Michael Saylor reaffirms loyalty to Bitcoin amid investigation and pressure on Strategy shares
Michael Saylor, Chairman of the Board of Strategy, broke his silence for the first time in a long while. On June 26, he posted a statement on X confirming that the company remains committed to its Bitcoin strategy. This statement came amid two alarming signals: a legal investigation by Rosen Law Firm and growing pressure on the company's capital structure.
Strategy Amid the Storm
In his post, Saylor bypassed the fact of the investigation itself, which aims to determine whether top executives misled investors regarding five securities issuances. Instead, he focused on market volatility, calling it a test for the company. Saylor emphasized that Strategy continues to bet on "high credit quality" and the creation of long-term value, highlighting discipline in capital management.
This signal is directed at both shareholders and creditors. However, what Saylor omitted is notable: he said nothing about the class-action lawsuit from investors or the decline in the value of STRC preferred shares. His message is a response to criticism, but without direct confrontation.
Numbers and Pressure
Strategy holds 847,363 Bitcoin on its balance sheet—more than 4% of the total that will ever be issued. The average purchase price is around $75,500 per coin, significantly higher than the current rate. Due to this gap, the premium on MSTR shares, which investors paid for indirect leveraged exposure to Bitcoin, has shrunk. At the same time, interest is growing in how the company finances new purchases.

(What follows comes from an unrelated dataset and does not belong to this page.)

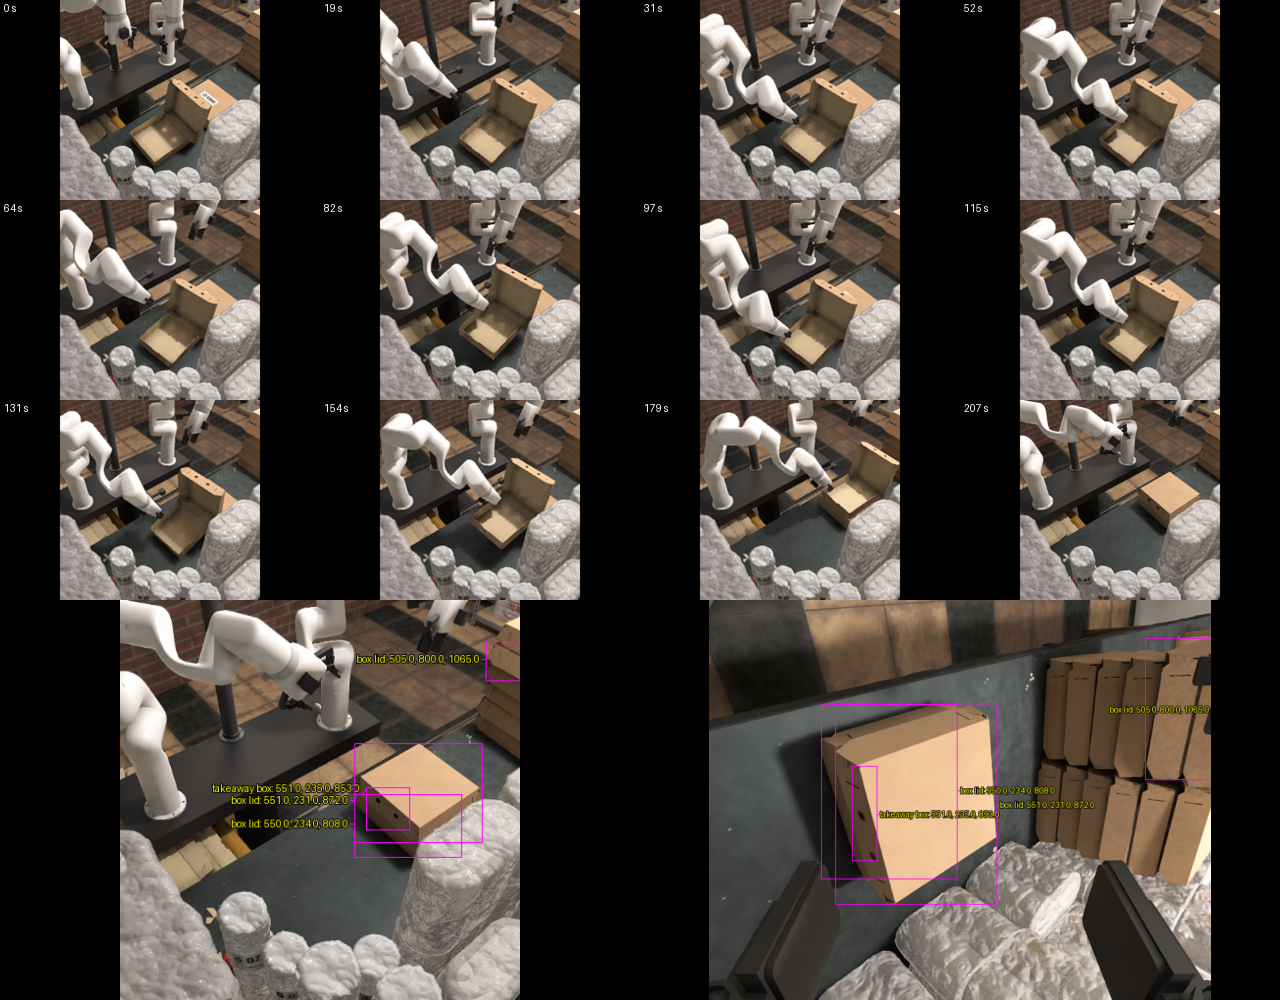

Most of Strategy's Bitcoin was purchased through issuances of exchange-traded preferred shares. These securities are now under pressure due to the weakening Bitcoin price and declining market confidence in the dividend model. The day before Saylor's statement, Peter Schiff once again criticized the weak performance of Strategy's stock. According to him, MSTR shares have fallen 84% from their all-time high, while STRC preferred shares have dropped 25% from par value—their yield has reached 15.3%.
The Question of Sustainability
Paying dividends on preferred shares costs the company approximately $1.2 billion per year. For comparison, Strategy recently disclosed only $1.4 billion in cash reserves—enough for about a year under current conditions. Questions about the long-term sustainability of STRC are becoming increasingly pressing.
Expert Opinion: Saylor is betting that Bitcoin will recover faster than his reserves run out. But if the legal investigation enters a new phase and pressure on the dividend model persists, even his charisma may not save the company from a structural crisis. The coming months will be decisive for Strategy's fate.